Saudi authorities "remained deeply suspicious".

1987 demonstrations

On Friday 31 July 1987, the demonstration started amid heightened security after Friday's midday prayers, while Iranian pilgrims chanted "Death to America! Death to the Soviet Union! Death to Israel!".

Saudi security personnel deny firing at the demonstrators, Saudi officials insist that no shots were fired, and that all deaths were caused by the melee and stampede. In a Washington news conference, the Saudi ambassador Prince Bandar bin Sultan claimed that "not one bullet was fired", blaming the violence on the Iranian pilgrims who he accused of "brandishing knives, clubs and broken glass drawn from beneath their cloaks". Ami Ayalon, an Israeli politician, wrote that "most of the Iranian pilgrims apparently shot by Saudi security authorities during the demonstration". Martin Kramer also writes that "according to American intelligence sources, the tide was finally turned by reinforcements from the National Guard, who fired tear gas shells into the crowd and then opened fire with pistols and automatic weapons". The Iranian news agency announced that "200 Iranians had been killed and more than 2,000 wounded".

Another high level Iranian leader, Ayatollah Hussein Ali Montazeri, urged Muslim religious leaders to "wrest control of Islam's holy sites in Saudi Arabia from the royal family". On the same day, the Iranian leader Khomeini called on Saudis to overthrow the House of Saud to avenge the pilgrims' deaths.
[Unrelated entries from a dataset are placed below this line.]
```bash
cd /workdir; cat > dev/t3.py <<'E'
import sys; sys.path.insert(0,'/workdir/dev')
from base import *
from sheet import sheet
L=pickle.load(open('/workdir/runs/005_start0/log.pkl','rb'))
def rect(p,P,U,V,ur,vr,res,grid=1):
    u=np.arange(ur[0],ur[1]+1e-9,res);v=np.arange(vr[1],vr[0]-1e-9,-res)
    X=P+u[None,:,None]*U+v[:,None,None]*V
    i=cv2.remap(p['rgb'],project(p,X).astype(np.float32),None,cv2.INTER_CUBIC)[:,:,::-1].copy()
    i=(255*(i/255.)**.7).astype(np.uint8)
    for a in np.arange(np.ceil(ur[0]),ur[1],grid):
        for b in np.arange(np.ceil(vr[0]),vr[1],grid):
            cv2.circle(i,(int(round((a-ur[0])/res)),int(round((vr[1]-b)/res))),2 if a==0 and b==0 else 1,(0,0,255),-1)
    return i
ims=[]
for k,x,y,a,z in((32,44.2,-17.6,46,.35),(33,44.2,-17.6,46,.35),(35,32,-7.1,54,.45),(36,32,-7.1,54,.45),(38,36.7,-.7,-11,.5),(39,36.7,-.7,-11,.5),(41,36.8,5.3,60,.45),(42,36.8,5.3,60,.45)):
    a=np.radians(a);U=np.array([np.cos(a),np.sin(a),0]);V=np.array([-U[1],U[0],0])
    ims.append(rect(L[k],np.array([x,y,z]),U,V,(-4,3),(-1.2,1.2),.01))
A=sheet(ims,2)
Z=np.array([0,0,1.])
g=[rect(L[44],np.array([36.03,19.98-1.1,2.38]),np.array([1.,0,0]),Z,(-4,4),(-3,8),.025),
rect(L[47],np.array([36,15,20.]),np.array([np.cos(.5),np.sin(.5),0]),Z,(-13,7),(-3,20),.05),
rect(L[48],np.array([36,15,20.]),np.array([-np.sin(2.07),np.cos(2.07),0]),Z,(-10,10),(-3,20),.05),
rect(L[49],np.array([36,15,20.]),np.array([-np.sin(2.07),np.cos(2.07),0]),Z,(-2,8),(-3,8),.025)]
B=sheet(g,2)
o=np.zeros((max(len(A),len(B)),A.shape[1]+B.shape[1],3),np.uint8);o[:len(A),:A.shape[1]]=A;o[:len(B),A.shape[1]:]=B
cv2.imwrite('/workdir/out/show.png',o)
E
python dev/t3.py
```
For three years after the incident—from 1988 to 1990—the Iranian government banned Iranians from going on the Hajj but "diplomatic ties were restored in 1991". Following the incident, Saudi Arabia ended its diplomatic relations with Iran and it reduced the number of permitted Iranian pilgrims to 45,000, down from 150,000 in earlier years. In 1991, Iran and Saudi Arabia renewed diplomatic relations after agreeing to allow Iranian pilgrims to perform the Hajj once more. The total number of pilgrims was set at 115,000, and the demonstrations by Iranians were again allowed, but only in one specific location granted by the Saudis. By this agreement, Iranian pilgrims continued their annual demonstration during the 1990s and 2000s with few or no incidents. They limited their rally to within the confines of their compound in Mecca.

Approximately 20,000 Pakistani troops who were stationed in Saudi Arabia were sent back to Pakistan, because Saudi Arabia was uncomfortable with the presence of Shi'ite soldiers.

Martin Kramer writes that "as no independent investigation will ever be conducted, important details will remain in doubt. But no evidence has been produced by Saudi Arabia or Iran to establish that the other side acted deliberately or with premeditation in order to provoke violence."